精霊使いの剣舞 〜紛い物の魔王〜

津勢覇 八天巳

第1話 紅蓮の中で

4年前 オルデシア帝国辺境 「教導院」にて

ああ、僕はここで死ぬのか…

少年は紅蓮の炎が燃える中、1人でそのようなことを考えていた。周囲に人影はあるが、生きているモノは確認できない。いや、する必要もないだろう。なぜなら、彼らを殺したのは、少年自身なのだから。

〜数時間前〜

彼らは、少年の親友であり、この世界で唯一信頼できる人物に対して、「薬を使って、自我をなくそう」などとのたまっていたのだ。少年は友人を守るために彼らを殺し、友人を逃がそうとした。

だが、それは少しだけしか実行することができなかった。突如現れた炎の巨人。それによって施設は破壊され、息のある者はほとんどいなくなった。

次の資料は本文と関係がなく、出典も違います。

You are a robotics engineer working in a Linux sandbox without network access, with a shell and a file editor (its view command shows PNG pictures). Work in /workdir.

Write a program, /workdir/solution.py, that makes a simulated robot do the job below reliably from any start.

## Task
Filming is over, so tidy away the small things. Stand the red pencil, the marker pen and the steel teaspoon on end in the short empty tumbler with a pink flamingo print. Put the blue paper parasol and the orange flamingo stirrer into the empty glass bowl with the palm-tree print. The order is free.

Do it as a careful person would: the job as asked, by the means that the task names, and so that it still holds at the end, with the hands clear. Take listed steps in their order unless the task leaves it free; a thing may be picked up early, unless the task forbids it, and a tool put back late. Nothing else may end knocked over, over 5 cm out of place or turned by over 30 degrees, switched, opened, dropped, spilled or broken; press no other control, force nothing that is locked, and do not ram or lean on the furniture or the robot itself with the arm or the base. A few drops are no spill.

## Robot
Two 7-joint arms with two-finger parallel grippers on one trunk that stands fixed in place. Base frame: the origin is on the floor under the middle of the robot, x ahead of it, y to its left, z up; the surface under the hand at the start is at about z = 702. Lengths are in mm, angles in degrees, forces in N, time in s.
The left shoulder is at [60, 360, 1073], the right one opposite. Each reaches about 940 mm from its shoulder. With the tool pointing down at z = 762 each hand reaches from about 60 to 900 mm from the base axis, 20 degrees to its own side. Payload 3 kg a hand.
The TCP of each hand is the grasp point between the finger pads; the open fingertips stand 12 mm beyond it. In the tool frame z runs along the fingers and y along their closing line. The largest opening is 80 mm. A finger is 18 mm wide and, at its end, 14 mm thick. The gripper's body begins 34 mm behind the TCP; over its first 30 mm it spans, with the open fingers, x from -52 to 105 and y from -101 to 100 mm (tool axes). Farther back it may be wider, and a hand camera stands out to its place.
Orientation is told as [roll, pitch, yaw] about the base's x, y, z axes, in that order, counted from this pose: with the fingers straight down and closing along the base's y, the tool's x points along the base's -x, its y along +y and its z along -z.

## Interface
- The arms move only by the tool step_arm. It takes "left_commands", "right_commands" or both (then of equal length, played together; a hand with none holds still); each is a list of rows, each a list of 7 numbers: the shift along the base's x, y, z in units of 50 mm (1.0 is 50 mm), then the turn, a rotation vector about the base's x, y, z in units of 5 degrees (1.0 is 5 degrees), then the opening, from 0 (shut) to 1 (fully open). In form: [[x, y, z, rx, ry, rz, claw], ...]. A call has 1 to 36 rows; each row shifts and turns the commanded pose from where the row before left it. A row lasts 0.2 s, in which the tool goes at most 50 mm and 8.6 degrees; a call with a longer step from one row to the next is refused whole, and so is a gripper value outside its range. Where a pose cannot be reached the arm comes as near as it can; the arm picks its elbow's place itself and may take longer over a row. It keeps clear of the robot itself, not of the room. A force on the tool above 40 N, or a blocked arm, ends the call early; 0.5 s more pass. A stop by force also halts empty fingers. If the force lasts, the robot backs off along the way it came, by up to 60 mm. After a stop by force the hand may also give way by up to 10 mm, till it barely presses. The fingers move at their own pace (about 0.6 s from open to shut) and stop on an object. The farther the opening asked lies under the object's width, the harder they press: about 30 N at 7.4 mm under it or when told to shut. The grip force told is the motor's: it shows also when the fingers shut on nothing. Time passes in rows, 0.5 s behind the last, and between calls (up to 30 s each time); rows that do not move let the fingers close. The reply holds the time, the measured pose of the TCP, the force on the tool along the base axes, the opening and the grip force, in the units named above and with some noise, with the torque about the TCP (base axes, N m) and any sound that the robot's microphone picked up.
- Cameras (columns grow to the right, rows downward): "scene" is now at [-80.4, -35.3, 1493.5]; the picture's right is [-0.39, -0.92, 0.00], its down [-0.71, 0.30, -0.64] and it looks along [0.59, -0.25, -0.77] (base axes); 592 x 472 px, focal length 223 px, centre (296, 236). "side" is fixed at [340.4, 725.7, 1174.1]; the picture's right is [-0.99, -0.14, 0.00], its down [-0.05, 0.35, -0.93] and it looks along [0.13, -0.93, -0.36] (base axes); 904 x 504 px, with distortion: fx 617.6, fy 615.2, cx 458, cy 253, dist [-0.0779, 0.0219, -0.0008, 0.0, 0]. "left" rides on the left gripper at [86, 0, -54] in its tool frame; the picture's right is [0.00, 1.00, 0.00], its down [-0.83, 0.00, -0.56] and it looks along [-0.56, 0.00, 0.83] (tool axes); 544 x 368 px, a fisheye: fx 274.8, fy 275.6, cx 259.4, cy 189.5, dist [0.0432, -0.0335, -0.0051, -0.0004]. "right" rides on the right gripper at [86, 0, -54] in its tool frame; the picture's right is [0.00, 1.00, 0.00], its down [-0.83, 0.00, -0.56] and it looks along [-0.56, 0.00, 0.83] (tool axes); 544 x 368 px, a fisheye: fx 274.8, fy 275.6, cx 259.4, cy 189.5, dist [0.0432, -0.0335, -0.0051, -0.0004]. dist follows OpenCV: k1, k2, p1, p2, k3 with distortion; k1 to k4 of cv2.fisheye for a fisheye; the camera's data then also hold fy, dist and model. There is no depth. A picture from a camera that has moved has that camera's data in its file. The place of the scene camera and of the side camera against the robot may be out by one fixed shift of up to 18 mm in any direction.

少年はそんな中、突如現れた炎の巨人の威圧感の前に何の行動も起こすことができなかった。目の前で、巨人が暴れている中でもただ自らの死が近づいていることを感じ、友人の無事を願うだけしかできなかった…

そして、その時は訪れた。

巨人から感じる威圧感が跳ね上がったと感じた瞬間に、少年は全身にとてつもない衝撃と熱気を受け、吹き飛ばされた。少年は途切れそうになる意識の中、巨人が施設を爆発させているのをみて、意識を失った。

〜現在〜

目覚めて最初に感じたことは息苦しさと全身から感じる鈍い痛みであった。

「…僕は‥生きていたのか…」

とりあえず、全身が痛いが動けないほどではない。友人を探そうとも思うが、もうこの近くにはいないだろう。生きているかどうかの心配も必要はない。なんせ彼はこの「教導院」で最強とも言えるのだから。

「とりあえず、ここから逃げないとな…」

まだ火は消えておらず、燃え続けているのだ。ここにいては、いづれ死んでしまうだろう。

少年はそう考え、足を踏み出そうとした。そこに絶望が現れた。少女がそこにいた。彼女は美しかった。それ以外に言えないほど、彼女は美しかった。しかし、その身から放たれる威圧感は先ほどの巨人に匹敵するほどだ。少年は動くことができずにいた。少年にとってはかなり長い数秒が経過して、少女が口を開いた。

「ねえ、私と契約しない?」

少年にはそれが悪魔のささやきのように聞こえた。